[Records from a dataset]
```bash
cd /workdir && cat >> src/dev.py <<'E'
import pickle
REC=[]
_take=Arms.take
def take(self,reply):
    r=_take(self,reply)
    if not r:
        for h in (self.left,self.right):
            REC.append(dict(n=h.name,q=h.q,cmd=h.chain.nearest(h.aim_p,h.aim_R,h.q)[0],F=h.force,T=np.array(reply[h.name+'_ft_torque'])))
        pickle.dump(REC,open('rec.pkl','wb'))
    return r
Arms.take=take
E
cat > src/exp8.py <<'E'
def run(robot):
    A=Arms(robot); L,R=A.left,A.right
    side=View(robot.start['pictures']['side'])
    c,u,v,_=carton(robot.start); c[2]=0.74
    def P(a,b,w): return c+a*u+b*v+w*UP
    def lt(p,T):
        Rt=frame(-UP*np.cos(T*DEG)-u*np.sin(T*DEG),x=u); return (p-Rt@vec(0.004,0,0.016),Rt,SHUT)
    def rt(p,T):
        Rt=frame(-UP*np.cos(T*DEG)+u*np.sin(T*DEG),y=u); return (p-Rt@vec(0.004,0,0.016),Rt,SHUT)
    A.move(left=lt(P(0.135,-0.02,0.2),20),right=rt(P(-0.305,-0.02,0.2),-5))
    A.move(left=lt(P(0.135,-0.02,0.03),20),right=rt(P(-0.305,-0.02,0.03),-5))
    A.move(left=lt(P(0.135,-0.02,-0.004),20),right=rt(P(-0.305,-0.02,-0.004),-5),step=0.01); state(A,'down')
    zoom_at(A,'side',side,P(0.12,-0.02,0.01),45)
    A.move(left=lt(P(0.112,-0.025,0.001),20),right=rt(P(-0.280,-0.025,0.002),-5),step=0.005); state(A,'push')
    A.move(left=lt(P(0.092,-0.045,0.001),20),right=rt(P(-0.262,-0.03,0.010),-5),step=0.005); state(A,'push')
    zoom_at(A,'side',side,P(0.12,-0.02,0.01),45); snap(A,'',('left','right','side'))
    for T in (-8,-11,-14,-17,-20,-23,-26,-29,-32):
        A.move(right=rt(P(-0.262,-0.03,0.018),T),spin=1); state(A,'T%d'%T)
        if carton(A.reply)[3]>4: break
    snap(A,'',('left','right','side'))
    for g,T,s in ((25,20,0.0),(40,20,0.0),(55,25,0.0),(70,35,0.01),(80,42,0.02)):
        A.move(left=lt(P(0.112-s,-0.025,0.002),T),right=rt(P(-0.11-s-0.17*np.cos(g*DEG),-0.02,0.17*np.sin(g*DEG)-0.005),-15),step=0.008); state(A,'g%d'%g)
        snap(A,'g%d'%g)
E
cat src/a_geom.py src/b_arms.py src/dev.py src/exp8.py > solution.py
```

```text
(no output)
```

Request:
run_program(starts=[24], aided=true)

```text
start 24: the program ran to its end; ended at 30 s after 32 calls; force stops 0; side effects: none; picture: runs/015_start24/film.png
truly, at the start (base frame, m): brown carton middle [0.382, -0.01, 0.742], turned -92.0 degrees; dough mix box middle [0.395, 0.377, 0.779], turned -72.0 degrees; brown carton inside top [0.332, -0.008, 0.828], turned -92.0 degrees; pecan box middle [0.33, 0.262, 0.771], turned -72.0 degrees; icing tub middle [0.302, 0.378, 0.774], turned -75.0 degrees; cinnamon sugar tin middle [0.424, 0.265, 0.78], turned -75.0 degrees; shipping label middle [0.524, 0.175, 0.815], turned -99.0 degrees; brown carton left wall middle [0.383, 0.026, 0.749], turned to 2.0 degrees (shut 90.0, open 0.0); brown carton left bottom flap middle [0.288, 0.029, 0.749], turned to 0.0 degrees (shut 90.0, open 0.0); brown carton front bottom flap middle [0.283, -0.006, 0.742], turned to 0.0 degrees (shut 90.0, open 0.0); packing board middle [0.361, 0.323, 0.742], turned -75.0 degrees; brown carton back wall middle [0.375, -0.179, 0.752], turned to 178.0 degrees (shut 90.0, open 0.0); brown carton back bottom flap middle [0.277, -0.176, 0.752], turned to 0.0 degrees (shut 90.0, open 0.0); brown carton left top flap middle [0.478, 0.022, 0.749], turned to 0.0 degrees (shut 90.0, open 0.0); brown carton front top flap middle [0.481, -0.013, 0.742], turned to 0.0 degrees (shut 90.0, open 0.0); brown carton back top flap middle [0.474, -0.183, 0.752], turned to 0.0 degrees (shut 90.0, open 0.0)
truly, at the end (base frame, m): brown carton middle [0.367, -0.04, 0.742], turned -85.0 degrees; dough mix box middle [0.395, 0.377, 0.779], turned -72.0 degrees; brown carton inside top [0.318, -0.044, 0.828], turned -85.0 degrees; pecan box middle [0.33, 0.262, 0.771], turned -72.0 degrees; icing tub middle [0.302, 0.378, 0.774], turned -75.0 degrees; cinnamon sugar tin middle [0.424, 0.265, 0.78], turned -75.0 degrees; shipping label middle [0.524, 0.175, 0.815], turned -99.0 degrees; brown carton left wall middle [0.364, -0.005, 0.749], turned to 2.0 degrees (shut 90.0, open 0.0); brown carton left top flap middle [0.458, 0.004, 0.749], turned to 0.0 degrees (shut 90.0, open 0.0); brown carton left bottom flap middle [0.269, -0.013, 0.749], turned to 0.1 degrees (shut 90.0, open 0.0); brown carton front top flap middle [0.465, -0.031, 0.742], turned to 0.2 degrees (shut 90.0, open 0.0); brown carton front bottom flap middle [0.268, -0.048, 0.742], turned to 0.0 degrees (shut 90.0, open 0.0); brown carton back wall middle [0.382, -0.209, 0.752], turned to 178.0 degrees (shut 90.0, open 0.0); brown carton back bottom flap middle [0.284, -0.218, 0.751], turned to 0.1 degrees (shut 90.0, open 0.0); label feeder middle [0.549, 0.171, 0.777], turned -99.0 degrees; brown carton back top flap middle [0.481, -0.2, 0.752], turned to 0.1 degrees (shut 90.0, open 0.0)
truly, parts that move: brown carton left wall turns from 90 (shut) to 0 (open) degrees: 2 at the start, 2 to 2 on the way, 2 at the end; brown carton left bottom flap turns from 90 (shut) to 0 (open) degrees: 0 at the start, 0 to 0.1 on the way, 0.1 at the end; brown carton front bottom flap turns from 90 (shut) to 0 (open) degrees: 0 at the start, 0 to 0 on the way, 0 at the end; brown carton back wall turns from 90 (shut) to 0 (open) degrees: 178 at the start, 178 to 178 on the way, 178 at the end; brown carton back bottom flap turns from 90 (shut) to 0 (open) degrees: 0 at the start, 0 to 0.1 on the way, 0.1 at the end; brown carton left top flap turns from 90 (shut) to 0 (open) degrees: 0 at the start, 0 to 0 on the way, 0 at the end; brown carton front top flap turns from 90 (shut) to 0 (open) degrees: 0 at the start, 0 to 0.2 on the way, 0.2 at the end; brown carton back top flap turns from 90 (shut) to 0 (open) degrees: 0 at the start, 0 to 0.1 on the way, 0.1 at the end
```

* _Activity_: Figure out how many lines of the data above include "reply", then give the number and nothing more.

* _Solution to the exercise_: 4